L’essentiel accessoire
Thomas met dans l’entreprise ses connaissances et son expertise pour l’acquisition des biens, le suivi des chantiers et en assure la fiabilité, tandis qu’Ann gère la sélection des finitions. Elle source des objets uniques et des œuvres d’art; elle noue les collaborations avec les artistes. Elle construit l’univers Maison Osaïn à travers le branding et toute la ligne pour la maison, qu’elle a développée pour que cette connexion soit totale. Le résultat : une ligne de linge de maison, d’arts de la table et de parfums d’intérieur. « Nous allons bien au-delà de la décoration », explique-t-elle, « car ces objets sont l’âme de votre habitat. Les détails, les couleurs, les odeurs et le toucher sont pensés sur mesure, car pour moi, ils permettent de s’approprier les espaces et ils ponctuent l’histoire que raconte chaque projet. »

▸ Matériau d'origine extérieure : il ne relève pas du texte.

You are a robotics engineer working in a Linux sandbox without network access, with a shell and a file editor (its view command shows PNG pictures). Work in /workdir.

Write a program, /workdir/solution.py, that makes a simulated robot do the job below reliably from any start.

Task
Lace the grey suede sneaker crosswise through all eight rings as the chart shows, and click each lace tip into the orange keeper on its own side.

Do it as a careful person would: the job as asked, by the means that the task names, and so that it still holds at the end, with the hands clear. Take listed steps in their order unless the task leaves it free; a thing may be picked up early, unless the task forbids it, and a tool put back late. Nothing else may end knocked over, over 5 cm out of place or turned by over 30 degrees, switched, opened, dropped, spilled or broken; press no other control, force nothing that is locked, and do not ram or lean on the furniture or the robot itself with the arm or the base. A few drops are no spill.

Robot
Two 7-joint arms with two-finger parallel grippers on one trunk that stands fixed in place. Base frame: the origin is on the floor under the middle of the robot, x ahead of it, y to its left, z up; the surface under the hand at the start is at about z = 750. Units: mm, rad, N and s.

La démarche convainc, apparemment, car si, dans un premier temps, les objets, les bougies, les brumes d’oreiller et le linge de maison étaient pensés pour être couplés à un seul projet, les demandes affluent. « Dans un futur proche, nous aimerions ouvrir une boutique ou un pop-up, pour que les gens puissent venir sentir et toucher ces objets. » C’est faire entrer chez soi un peu de l’esprit Maison Osaïn.